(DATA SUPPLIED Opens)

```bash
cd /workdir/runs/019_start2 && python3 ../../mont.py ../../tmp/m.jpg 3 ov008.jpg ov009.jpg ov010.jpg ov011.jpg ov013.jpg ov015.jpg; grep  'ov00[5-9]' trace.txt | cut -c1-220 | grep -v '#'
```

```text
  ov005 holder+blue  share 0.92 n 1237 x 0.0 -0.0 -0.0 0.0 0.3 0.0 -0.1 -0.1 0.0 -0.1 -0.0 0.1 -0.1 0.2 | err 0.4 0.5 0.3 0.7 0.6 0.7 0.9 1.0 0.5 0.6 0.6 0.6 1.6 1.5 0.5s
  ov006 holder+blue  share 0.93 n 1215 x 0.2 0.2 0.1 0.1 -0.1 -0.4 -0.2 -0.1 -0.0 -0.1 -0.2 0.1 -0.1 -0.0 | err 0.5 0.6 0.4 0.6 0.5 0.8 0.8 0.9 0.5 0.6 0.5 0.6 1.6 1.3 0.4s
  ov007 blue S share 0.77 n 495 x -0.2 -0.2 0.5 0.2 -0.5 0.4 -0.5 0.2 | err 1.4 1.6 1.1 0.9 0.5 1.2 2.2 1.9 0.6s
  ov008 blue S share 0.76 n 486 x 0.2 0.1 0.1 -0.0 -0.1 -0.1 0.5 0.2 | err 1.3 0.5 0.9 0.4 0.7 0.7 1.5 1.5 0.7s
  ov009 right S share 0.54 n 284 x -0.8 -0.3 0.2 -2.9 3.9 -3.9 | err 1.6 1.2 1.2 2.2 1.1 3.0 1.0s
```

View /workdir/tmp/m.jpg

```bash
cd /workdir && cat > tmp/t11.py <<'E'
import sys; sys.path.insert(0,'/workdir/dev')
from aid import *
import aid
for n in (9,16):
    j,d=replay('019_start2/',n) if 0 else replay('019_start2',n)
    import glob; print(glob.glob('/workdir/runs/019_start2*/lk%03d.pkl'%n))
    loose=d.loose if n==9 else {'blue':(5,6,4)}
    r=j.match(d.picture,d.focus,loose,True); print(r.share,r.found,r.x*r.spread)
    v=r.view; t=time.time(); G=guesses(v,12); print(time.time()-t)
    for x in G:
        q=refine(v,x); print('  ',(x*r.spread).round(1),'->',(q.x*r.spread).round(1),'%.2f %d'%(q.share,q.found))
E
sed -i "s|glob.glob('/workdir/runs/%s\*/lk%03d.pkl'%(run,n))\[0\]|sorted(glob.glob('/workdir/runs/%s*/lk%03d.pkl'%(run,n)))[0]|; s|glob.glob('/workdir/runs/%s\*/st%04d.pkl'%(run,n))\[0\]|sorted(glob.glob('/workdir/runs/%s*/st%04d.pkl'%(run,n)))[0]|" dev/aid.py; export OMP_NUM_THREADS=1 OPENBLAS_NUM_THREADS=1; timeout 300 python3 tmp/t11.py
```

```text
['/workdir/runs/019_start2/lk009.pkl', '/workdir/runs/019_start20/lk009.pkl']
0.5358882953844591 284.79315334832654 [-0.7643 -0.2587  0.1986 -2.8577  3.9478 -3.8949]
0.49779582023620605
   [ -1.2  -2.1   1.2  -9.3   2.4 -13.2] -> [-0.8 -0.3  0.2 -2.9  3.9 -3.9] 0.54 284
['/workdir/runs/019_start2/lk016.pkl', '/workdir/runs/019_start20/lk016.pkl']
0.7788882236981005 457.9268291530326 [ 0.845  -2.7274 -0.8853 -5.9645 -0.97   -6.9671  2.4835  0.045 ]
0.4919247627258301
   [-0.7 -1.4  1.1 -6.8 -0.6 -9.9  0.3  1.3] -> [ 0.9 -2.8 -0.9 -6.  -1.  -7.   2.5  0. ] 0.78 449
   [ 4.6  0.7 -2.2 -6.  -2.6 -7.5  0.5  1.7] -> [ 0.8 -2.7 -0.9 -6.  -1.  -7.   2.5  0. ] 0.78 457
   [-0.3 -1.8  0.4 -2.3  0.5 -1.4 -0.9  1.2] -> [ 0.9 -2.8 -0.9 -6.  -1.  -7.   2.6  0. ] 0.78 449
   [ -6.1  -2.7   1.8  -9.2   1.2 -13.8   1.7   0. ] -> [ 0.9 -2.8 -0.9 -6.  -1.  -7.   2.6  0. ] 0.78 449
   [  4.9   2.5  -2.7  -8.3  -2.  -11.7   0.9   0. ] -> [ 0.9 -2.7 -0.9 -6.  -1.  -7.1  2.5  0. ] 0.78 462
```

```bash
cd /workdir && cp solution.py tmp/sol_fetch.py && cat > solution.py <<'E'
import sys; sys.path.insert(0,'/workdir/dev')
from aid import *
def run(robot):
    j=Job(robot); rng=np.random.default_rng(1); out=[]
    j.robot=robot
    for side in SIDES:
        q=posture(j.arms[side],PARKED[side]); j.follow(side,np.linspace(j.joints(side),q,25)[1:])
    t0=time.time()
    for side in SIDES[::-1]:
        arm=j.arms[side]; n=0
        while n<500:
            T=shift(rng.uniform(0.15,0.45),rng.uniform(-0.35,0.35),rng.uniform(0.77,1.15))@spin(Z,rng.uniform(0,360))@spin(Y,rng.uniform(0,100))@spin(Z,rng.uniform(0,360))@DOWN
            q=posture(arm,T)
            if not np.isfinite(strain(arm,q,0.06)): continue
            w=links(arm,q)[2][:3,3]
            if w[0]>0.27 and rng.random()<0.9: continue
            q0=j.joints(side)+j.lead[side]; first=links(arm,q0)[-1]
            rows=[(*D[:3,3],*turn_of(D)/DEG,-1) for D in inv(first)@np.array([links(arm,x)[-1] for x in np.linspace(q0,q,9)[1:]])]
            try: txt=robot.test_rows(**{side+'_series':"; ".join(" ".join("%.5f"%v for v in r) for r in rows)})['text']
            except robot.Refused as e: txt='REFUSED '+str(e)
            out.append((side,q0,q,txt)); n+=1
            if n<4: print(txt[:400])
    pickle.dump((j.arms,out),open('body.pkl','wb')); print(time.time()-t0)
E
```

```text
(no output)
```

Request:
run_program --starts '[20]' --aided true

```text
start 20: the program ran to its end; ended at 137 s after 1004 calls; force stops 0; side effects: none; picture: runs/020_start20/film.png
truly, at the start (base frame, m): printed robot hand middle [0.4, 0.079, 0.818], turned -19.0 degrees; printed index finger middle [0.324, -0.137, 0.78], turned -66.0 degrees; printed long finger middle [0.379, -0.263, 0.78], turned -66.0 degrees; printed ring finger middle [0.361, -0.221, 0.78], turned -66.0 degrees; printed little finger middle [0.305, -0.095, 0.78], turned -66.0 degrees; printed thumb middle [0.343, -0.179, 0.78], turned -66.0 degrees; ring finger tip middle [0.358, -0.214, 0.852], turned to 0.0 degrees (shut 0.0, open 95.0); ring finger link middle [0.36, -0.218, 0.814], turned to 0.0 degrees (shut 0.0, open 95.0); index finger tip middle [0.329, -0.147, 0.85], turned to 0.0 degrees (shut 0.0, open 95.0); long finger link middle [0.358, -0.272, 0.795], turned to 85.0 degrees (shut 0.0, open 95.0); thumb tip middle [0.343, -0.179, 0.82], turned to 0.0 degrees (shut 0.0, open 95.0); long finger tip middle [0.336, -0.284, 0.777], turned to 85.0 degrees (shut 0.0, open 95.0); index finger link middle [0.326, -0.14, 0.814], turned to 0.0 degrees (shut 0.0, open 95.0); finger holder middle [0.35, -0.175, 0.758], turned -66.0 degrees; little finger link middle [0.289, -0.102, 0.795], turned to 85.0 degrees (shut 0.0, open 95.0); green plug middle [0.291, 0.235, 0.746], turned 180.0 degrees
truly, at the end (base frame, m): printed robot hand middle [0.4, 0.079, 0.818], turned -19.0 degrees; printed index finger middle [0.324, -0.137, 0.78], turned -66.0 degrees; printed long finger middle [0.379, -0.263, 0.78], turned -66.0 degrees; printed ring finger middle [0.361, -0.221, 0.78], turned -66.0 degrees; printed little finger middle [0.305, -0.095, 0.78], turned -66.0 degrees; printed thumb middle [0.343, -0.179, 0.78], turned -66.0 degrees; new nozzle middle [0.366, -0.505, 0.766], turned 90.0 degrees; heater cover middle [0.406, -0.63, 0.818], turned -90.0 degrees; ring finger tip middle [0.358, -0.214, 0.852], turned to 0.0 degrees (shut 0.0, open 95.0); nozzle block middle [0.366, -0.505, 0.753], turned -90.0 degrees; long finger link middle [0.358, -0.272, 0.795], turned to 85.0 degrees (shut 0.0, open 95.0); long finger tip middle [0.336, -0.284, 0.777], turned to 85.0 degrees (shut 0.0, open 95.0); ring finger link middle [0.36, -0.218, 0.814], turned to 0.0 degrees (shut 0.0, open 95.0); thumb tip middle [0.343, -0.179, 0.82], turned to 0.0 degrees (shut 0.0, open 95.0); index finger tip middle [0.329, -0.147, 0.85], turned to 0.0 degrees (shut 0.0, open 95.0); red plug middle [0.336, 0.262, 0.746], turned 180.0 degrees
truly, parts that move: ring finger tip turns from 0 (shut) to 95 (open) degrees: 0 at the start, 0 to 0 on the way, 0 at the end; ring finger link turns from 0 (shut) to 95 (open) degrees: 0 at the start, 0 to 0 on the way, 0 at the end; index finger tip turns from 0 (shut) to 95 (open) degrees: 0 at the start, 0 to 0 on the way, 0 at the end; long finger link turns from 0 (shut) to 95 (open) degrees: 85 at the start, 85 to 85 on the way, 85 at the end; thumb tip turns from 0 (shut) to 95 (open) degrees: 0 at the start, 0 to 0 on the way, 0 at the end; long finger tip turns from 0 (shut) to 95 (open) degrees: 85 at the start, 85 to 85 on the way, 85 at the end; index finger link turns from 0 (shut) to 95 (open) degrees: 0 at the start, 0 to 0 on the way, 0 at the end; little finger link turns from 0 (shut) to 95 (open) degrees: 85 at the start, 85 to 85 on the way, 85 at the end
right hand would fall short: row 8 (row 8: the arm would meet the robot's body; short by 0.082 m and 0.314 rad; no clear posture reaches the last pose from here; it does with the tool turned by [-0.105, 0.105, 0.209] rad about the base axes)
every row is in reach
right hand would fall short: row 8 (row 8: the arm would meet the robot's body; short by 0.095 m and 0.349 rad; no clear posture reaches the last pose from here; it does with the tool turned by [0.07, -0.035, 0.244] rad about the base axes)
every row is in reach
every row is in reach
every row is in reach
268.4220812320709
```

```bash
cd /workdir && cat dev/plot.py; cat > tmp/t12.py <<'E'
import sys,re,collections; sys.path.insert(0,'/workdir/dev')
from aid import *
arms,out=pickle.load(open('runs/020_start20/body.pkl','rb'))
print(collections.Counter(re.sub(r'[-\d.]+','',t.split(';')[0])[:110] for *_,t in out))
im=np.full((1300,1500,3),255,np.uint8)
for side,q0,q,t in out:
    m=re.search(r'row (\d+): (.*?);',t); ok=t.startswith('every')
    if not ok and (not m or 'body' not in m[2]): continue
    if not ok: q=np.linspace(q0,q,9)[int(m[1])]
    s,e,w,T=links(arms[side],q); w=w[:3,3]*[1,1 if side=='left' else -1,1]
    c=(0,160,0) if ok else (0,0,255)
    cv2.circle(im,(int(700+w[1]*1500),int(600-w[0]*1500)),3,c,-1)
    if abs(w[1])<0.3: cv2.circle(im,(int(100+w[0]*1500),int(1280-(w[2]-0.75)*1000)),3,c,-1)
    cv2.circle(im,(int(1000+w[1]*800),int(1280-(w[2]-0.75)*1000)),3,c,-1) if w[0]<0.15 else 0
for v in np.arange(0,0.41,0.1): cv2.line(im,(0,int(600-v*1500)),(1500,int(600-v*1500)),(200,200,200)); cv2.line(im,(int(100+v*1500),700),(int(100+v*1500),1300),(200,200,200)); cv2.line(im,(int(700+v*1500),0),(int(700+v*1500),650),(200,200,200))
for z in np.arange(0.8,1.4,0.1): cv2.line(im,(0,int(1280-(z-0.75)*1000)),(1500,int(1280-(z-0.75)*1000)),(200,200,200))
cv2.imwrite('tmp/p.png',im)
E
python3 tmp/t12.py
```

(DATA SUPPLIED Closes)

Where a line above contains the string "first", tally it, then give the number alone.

2